Luxury operator Luxtripper has suspended operations amid a financial restructure while the company races to raise new funding.
Founded in 2015 by chief executive Nena Chaletzos, Luxtripper announced on Thursday (19 October) it had engaged restructuring specialist ReSolve Advisory to explore “rapid options to seek emergency rescue capital” via a sale or accelerated merger and acquisition.
Rescue investors or buyers have been asked to submit offers by Monday (23 October) at the latest, with the aim of completing a transaction by Friday (27 October).
Luxtripper, which was placed 19th in The Sunday Times’ 100 fastest-growing private companies earlier this year, said the process was an attempt to preserve the business as a going concern and secure the jobs of its employees.
The company said the decision had come following “months of active fundraising attempts” during which it claimed a number of funding options had been unsuccessful due to the “exceptionally challenging economic environment”.

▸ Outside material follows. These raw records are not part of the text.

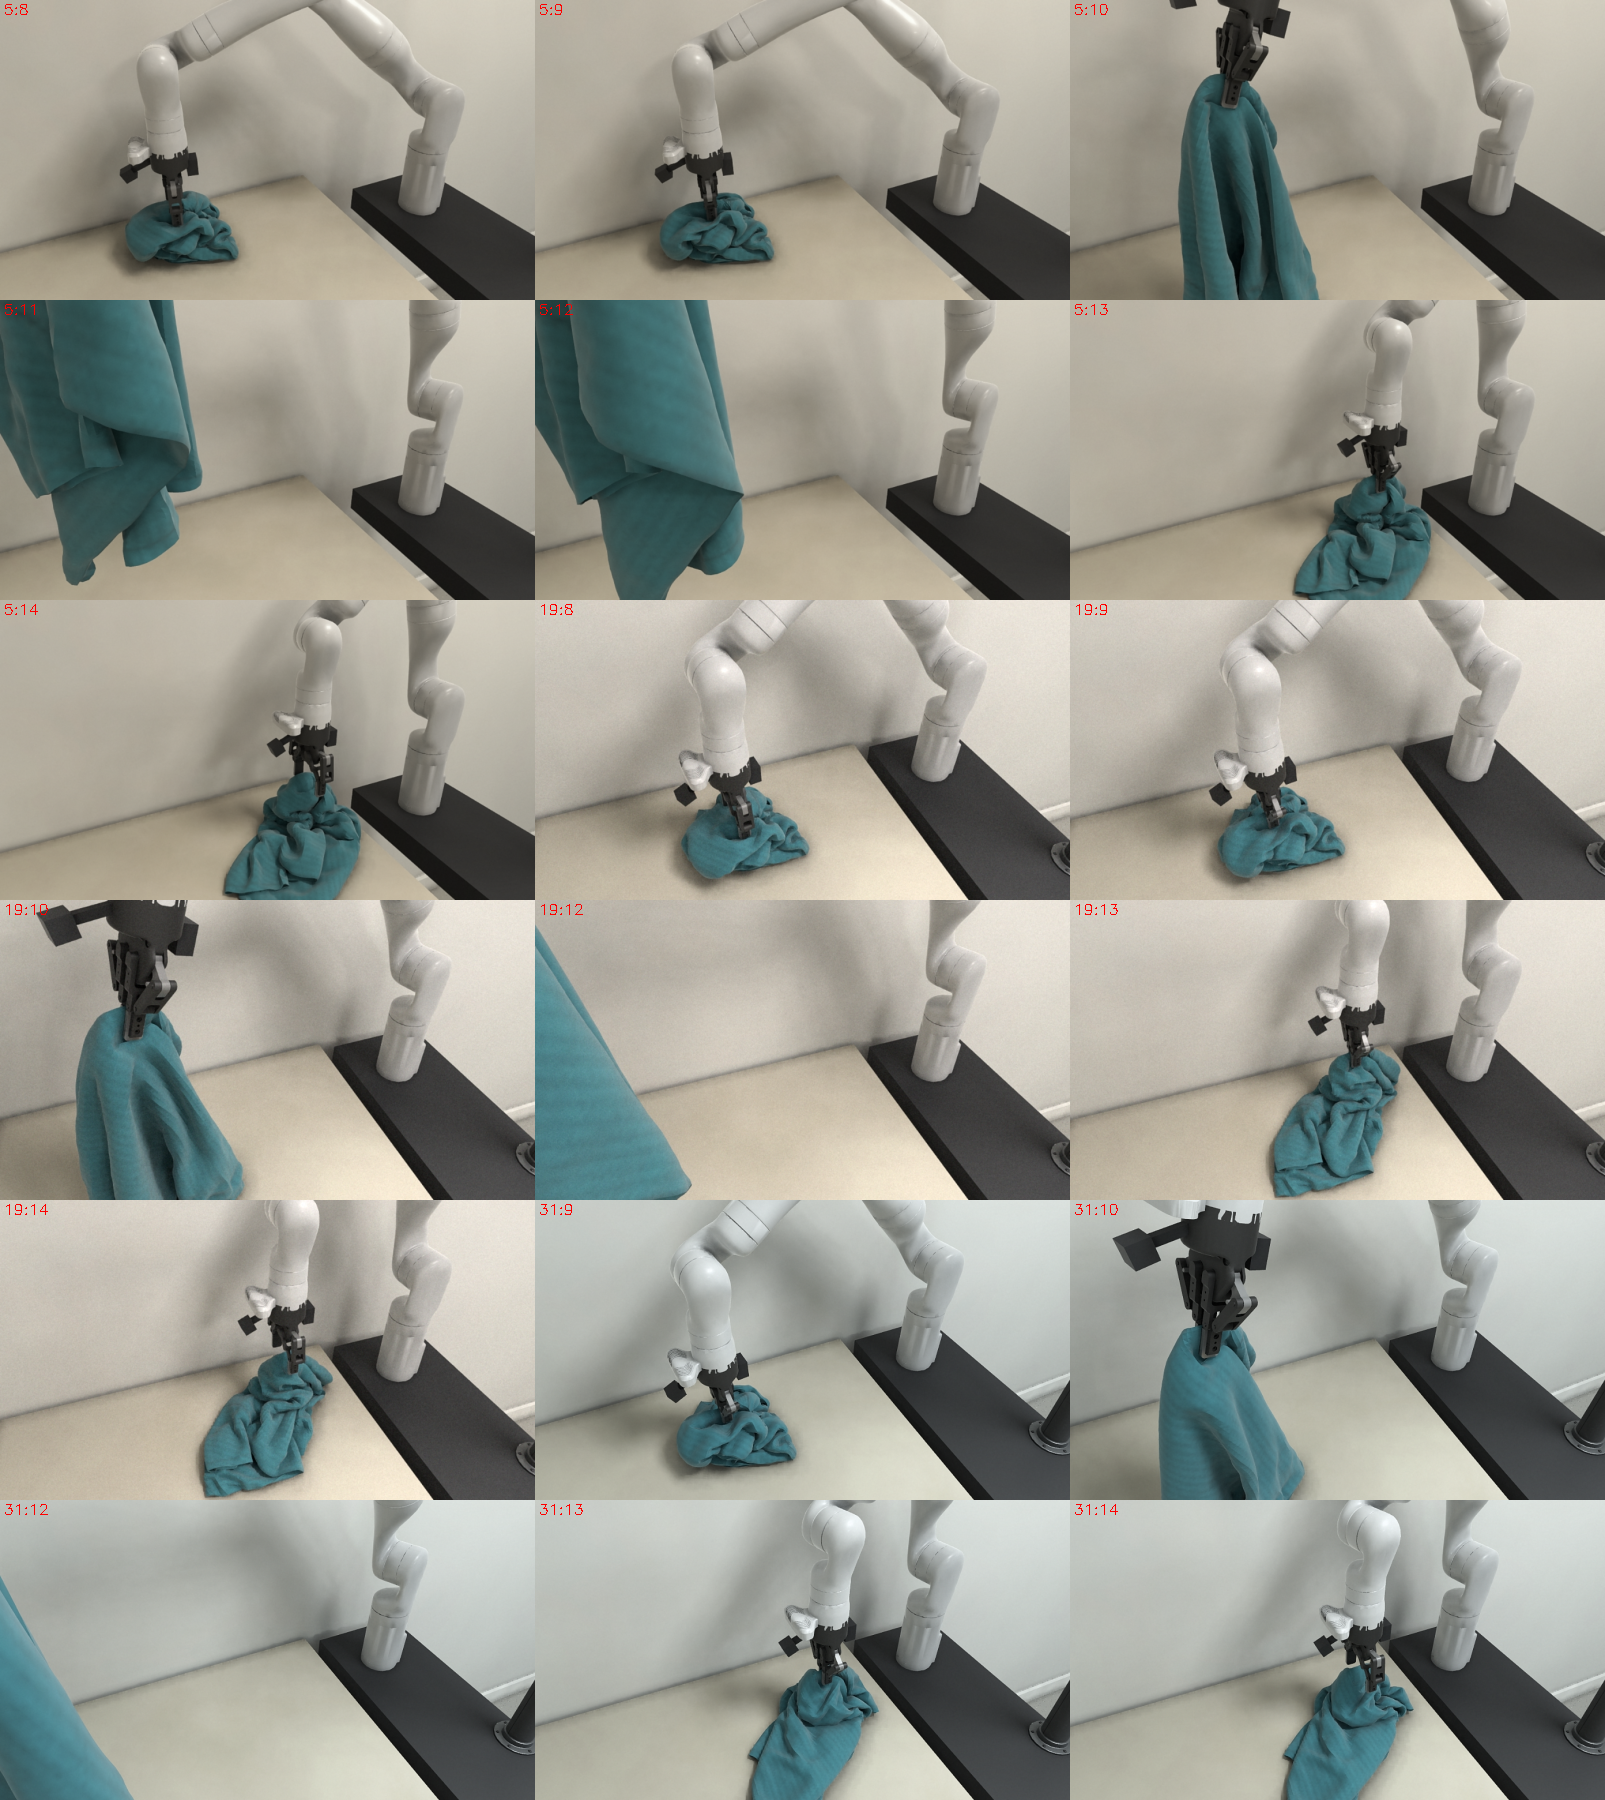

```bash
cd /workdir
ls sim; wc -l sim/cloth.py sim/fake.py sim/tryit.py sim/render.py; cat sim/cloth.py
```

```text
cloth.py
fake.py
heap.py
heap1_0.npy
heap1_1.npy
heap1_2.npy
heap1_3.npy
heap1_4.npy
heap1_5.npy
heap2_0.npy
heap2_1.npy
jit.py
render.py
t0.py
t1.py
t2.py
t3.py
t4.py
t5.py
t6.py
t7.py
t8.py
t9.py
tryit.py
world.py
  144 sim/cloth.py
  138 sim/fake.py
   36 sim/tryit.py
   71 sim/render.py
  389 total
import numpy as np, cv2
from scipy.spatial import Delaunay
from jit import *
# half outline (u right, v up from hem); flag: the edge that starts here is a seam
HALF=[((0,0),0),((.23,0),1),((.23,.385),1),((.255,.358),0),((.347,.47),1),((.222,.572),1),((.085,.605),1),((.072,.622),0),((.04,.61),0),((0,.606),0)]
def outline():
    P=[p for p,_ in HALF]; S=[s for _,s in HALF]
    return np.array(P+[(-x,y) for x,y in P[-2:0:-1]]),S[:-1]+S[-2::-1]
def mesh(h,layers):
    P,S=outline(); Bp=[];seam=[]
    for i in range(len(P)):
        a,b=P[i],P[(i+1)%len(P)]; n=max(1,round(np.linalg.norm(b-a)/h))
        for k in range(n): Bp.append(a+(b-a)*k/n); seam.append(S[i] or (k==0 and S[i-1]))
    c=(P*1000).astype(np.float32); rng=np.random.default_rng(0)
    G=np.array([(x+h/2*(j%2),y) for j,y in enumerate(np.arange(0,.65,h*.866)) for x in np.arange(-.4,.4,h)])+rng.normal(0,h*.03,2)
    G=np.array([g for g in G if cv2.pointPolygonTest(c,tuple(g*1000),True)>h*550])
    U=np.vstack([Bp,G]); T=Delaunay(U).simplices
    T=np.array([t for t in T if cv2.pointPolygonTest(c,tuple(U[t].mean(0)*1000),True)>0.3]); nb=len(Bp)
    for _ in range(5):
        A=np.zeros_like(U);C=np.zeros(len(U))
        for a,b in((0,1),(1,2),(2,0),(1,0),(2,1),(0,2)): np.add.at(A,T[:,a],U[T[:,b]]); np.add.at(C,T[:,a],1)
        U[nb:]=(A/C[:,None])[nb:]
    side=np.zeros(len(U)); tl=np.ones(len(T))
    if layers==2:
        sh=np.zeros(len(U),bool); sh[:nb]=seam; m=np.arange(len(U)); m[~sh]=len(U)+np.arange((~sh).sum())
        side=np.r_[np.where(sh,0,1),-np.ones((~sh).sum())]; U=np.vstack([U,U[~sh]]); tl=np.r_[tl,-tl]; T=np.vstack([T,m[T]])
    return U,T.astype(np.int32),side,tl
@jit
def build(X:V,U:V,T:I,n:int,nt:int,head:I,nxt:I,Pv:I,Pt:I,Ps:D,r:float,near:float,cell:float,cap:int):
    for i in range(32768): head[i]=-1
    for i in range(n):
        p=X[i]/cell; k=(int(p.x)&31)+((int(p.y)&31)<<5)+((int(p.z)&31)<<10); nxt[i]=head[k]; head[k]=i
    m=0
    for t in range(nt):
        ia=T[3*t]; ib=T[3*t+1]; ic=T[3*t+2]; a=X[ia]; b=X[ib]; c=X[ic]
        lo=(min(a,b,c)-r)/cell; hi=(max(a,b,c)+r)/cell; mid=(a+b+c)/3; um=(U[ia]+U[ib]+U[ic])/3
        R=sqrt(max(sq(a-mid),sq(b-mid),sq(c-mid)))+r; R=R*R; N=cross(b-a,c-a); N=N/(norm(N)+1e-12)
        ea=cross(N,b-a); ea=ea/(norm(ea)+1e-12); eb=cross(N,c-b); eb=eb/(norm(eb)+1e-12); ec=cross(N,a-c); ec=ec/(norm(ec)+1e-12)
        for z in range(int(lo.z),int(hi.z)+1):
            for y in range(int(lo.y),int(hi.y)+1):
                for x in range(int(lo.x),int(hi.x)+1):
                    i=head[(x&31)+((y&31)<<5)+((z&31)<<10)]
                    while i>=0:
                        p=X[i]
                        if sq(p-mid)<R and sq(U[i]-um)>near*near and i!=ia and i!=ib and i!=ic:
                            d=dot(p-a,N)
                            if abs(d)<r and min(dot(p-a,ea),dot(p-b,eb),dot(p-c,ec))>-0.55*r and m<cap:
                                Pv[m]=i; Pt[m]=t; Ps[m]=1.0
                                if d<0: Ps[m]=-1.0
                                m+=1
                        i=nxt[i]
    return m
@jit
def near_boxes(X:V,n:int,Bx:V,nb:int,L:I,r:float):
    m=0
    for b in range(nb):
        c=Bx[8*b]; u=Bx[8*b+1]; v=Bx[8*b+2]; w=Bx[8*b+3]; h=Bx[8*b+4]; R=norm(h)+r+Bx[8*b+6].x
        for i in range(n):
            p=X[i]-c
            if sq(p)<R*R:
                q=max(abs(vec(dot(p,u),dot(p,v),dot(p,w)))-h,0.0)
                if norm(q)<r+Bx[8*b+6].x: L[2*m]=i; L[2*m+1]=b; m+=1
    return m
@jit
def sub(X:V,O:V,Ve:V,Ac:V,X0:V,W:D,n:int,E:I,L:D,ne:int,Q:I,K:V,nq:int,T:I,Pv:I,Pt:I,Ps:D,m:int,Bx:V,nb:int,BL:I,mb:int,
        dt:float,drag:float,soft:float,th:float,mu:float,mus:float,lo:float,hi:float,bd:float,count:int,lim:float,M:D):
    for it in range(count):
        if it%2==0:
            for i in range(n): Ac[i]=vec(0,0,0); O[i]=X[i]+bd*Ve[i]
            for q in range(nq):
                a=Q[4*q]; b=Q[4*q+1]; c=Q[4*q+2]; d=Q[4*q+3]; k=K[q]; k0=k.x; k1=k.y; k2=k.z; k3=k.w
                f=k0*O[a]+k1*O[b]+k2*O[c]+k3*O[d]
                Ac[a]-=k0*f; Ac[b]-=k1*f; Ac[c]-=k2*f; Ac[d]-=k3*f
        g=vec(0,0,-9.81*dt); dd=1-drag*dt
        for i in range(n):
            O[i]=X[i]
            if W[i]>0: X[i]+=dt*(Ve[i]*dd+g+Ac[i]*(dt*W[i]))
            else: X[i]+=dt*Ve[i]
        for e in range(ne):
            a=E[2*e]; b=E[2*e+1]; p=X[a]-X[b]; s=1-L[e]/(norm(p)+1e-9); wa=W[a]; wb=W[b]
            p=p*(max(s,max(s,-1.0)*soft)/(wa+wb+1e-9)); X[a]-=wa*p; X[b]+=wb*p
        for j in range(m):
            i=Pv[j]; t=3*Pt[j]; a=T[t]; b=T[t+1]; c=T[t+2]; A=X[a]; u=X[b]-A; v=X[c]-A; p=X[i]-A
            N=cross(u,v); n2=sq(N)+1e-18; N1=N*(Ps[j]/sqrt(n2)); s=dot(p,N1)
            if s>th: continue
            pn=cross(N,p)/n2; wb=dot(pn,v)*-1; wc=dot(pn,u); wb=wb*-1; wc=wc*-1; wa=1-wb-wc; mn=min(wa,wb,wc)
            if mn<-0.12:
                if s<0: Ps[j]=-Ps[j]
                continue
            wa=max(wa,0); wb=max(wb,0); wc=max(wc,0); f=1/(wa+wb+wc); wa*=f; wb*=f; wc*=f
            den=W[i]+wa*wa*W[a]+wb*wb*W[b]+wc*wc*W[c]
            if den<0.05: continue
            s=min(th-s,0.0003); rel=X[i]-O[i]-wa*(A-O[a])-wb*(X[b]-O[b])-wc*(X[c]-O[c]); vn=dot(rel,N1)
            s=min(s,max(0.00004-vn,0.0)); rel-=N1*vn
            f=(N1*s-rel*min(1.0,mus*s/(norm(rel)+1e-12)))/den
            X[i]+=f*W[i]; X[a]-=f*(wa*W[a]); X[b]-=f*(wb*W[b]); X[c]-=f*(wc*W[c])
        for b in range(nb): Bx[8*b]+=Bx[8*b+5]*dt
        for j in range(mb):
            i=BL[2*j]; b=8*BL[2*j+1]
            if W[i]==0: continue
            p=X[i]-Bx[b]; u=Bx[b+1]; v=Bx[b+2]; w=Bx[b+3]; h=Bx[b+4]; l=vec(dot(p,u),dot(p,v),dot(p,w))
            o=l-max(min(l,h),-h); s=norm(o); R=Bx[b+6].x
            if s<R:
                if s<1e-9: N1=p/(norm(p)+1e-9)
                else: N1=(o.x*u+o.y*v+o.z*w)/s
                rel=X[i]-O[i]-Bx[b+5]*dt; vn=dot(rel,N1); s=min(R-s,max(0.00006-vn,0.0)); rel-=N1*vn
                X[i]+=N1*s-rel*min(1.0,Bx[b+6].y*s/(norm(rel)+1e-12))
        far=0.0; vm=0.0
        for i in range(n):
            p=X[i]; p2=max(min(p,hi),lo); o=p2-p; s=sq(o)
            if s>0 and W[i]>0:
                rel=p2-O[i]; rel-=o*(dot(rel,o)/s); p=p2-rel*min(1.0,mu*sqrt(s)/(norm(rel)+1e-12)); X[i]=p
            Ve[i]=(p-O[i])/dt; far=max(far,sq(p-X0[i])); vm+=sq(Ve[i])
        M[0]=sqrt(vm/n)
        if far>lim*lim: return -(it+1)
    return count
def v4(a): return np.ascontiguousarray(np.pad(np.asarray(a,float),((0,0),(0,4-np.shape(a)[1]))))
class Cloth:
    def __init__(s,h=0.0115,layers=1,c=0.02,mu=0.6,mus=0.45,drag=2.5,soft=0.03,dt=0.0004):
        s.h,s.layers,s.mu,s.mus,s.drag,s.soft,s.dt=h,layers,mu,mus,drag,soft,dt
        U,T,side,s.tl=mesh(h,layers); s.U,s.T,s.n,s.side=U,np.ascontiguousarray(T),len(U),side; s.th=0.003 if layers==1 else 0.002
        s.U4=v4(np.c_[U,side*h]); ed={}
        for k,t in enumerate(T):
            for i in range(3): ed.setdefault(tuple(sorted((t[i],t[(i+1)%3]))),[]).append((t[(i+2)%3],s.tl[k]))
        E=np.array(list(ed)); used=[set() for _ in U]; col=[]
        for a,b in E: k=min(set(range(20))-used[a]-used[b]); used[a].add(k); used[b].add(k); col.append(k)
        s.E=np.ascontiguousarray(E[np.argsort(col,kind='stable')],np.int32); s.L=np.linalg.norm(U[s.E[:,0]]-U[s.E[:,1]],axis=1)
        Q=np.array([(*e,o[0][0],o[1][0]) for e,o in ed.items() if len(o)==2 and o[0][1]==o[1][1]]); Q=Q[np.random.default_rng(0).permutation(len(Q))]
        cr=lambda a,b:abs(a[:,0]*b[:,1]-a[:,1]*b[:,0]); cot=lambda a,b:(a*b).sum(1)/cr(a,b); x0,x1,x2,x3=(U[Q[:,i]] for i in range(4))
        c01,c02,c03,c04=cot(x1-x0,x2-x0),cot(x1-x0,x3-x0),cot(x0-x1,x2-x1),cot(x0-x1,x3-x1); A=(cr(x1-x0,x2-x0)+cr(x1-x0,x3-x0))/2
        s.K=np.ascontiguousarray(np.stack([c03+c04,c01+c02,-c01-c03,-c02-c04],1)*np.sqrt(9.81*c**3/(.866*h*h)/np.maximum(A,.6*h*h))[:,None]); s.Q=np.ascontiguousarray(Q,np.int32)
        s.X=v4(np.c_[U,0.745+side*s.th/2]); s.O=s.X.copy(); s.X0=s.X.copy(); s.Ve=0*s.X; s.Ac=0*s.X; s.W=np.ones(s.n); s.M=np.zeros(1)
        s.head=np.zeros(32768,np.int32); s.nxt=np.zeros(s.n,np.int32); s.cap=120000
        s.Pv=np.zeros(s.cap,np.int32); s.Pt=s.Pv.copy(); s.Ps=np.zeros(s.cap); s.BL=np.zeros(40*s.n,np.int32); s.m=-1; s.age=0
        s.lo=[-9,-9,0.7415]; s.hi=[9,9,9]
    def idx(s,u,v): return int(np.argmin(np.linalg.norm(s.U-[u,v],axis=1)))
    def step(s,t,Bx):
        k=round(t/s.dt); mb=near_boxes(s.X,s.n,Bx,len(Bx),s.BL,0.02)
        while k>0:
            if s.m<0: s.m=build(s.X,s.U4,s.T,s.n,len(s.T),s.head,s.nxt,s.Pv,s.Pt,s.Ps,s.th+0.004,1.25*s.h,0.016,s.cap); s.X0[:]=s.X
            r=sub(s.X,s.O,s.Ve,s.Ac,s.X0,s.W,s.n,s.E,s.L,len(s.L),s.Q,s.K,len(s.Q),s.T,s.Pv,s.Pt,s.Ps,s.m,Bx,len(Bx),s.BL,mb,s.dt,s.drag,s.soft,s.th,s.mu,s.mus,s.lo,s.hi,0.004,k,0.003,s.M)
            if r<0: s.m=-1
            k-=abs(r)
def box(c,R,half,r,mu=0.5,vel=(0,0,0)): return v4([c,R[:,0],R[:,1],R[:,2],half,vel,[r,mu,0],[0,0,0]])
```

“Over the past 24 hours, alongside our efforts to assist ReSolve with a rescue solution, our primary concern has always been our employees and our customers. Currently, all employee contracts remain in place throughout this rescue process and we have issued detailed communications to employees outlining the current situation. The company is also separately issuing communications to suppliers and customers enquiring about the status of orders and bookings,” said Luxtripper.
Chaletzos said: “We are hugely saddened that despite our best efforts, to date, we were unable to secure adequate funding to help the business during this challenging time. However, we remain confident that with the help of ReSolve, we can achieve a positive solution. We hope to update the market in the coming weeks so I would ask all staff, customers and suppliers to remain patient while this accelerated M&A process is under way.”